MR. C. BECKETT-DENISON

objected to that portion of the Bill which sought to impose a portion of the cost of Irish primary education on the Consolidated Fund of the country. He should offer a most strenuous opposition to this portion of the measure; and should, when the Bill got into Committee, endeavour to make good what he had to say on this point.

Amendment, by leave, withdrawn.

Main Question, "That Mr. Speaker do now leave the Chair," put, and agreed to.

Bill considered in Committee.

(In the Committee.)

Clauses 1 to 6, inclusive, agreed to.

Clause 7 (Commissioners of National Debt may advance funds).

Motion made, and Question proposed, "That the Clause stand part of the Bill."
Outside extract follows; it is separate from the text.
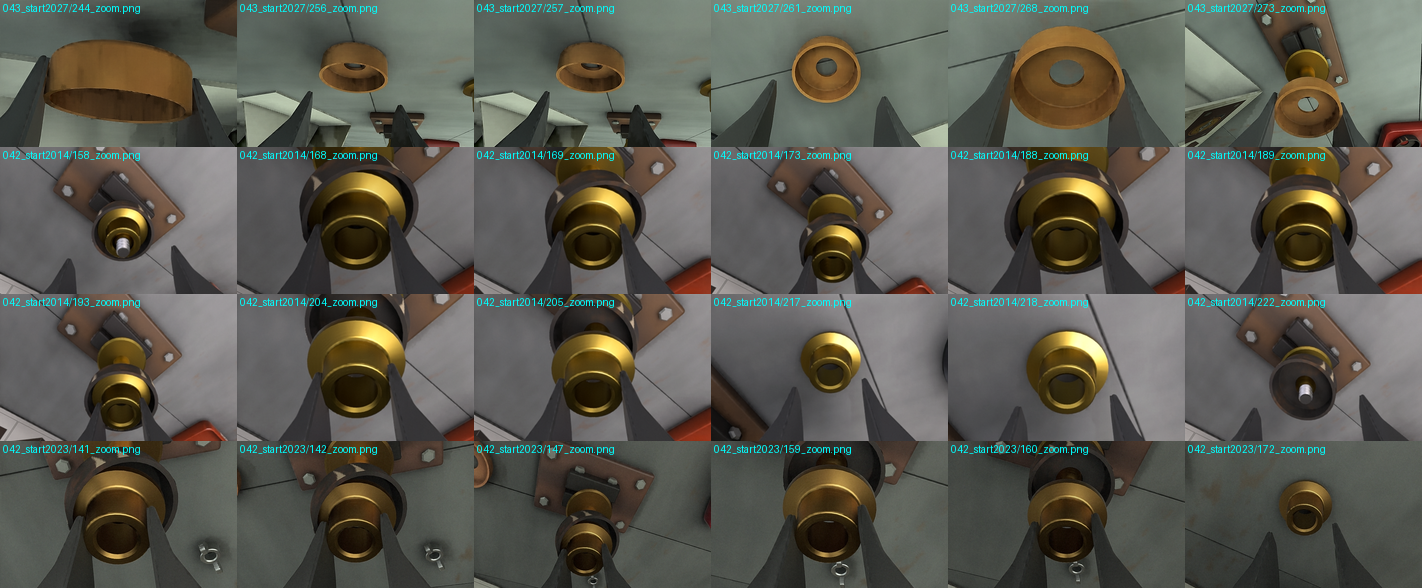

MR. COURTNEY moved the rejection of the clause. He said that, whatever the Committee might think of the im-policy of devoting a part of the Irish Church Surplus Fund to the provision of pensions for Irish school teachers, they ought not to be asked to supplement in an unknown manner from the Con- solidated Fund. This was a part of the Bill concerning which the Chief Secretary had not given much information. If it should be necessary to supplement the available portion of the Church Fund, Parliament ought not to be asked for this supplementary sum without full and detailed explanation as to the source from which it was to be derived.

MR. J. LOWTHER

said, that as the Committee was aware, the Government had already hypothecated certain sums for the purpose of providing the necessary funds; but it might happen, from time to time, that it would be necessary, in the case of interests which had to be bought out, to make payments at an uncertain rate, and at such times the Consolidated Fund might be called upon to contribute the money; but he did not anticipate that any such necessity would arise. In any case, the Consolidated Fund would only be called upon to meet temporary necessities, and would not have to bear a permament charge. He proposed to add words to the Schedule, fixing the number of those who would come within the Act. That number would be in excess of those now actually in service.

MR. C. BECKETT-DENISON

said, that he was bound to say that he did not think that the explanation of the Chief Secretary was in any degree a satisfactory one. He objected, as a matter of principle, to any charge whatsoever being placed on the Consolidated Fund for the purpose of primary education in Ireland. It was not the case in either England or Scotland. The proportion which the Irish nation paid per head was 16s. as to 40s. paid by England and Scotland. There was no particular reason for placing a charge of this nature on the Consolidated Fund. The Chief Secretary said that the charge was only temporary; but the principle was wrong. He should, therefore, feel bound to take a Division.

MR. O'CLERY

reminded the Committee that the system of national education, so-called, in Ireland was forced on the country 35 years ago. It was known then as the mixed system of education, and was contrary to the wishes of the Irish people. If the English and Scottish people chose to force the system upon Ireland, it was very hard that the Irish people should have to pay for it.

SIR WALTER B. BARTTELOT

thought that it was going much too far to seek to throw the payment of these pensions, or any part of them, upon the Consolidated Fund. He, at the same time, had no objection to what he understood as the original proposal—namely, that they should be paid out of the Surplus Funds of the Irish Church. He, therefore, agreed with the views expressed by the hon. Member for the West Riding of Yorkshire (Mr. C. Beckett-Denison).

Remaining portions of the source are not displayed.